AL:   Farnsworth House by Mies van der Rohe. Designed for Edith Farnsworth after a chance meeting with Mies at a dinner party in 1945, it is a seminal building; an essay in the poetry and purity of a space. It is a single idea pursued ruthlessly to its ultimate end. A simple platform hovering above the landscape with an absence of walls, the inside becomes outside and the outside becomes inside. I visited it many years ago when it was still used by Peter Palumbo as a weekend retreat. He had restored it immaculately – I had a sense of how mood-enhancing living there must have been.

TW:   How important is sustainability as part of the architectural debate?

AL:   It is completely central – we build because we believe in a future, and we won’t have a future unless we put sustainability at the heart of everything we do.

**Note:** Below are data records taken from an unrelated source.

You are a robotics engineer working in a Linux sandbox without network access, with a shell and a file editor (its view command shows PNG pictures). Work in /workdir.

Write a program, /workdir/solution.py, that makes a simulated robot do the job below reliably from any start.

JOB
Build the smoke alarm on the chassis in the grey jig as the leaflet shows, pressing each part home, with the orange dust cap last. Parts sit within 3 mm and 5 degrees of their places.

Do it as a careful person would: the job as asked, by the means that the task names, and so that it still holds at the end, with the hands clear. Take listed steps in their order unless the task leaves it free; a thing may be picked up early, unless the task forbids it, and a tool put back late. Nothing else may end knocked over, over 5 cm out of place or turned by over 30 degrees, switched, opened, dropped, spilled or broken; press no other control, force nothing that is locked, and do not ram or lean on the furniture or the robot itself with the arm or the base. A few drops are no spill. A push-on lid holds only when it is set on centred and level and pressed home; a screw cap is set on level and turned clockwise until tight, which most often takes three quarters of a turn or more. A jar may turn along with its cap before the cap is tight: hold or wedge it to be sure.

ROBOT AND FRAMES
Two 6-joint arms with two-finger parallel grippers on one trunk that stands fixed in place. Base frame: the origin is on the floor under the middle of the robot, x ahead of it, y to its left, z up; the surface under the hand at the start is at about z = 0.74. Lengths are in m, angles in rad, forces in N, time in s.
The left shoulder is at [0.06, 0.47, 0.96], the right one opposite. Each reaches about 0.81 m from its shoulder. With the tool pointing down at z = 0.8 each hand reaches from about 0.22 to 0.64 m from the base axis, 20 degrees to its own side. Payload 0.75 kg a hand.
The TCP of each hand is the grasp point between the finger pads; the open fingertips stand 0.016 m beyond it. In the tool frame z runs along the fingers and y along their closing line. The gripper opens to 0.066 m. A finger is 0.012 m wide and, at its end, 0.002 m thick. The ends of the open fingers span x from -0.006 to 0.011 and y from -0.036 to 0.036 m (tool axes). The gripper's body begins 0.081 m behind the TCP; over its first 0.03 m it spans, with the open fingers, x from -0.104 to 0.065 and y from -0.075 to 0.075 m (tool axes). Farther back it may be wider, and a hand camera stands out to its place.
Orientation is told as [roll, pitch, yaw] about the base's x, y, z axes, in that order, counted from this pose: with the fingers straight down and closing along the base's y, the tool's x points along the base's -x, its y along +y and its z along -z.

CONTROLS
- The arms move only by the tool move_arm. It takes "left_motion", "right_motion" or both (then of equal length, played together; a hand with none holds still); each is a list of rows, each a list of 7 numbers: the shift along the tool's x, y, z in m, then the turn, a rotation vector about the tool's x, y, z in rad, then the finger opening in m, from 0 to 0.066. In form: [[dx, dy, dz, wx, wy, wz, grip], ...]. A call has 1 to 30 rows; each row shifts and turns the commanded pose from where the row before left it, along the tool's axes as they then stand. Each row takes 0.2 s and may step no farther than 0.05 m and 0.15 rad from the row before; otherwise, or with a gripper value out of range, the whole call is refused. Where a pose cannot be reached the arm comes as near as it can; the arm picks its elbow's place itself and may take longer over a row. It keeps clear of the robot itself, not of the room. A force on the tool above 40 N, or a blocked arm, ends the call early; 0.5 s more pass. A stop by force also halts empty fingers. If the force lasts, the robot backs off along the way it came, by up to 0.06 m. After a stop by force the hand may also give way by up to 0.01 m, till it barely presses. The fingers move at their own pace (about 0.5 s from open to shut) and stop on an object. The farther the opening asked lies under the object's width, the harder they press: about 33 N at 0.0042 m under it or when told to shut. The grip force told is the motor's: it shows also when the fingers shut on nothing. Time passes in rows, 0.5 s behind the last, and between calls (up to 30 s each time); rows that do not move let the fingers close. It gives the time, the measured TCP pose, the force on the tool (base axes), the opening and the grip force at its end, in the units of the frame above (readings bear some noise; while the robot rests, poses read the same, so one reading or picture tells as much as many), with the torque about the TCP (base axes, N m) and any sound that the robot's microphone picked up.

Wherever we build, whatever the context, we have a responsibility to address sustainability, biodiversity and wellbeing – to create places where we can live better together and live better with nature.

TW:   What advice would you give to aspiring architects?

AL:   Be entrepreneurial and don’t be afraid to push boundaries.

TW:   Do you see art and architecture as being intertwined?

AL:   Of course. Architecture is about form and aesthetics, but also about identity. Buildings are the physical representation of a culture, of social ideas and political intent. If they were just about being necessary, there would be nothing left to say.

TW:   Who is your ultimate Monday Muse?

AL:   It is everyone in the studio – the buzz as you walk through the door and past the messy pile of shoes (at AL_A, we all take our shoes off, even our clients). The youthful energy of the team and my four directors is inspiring and infectious.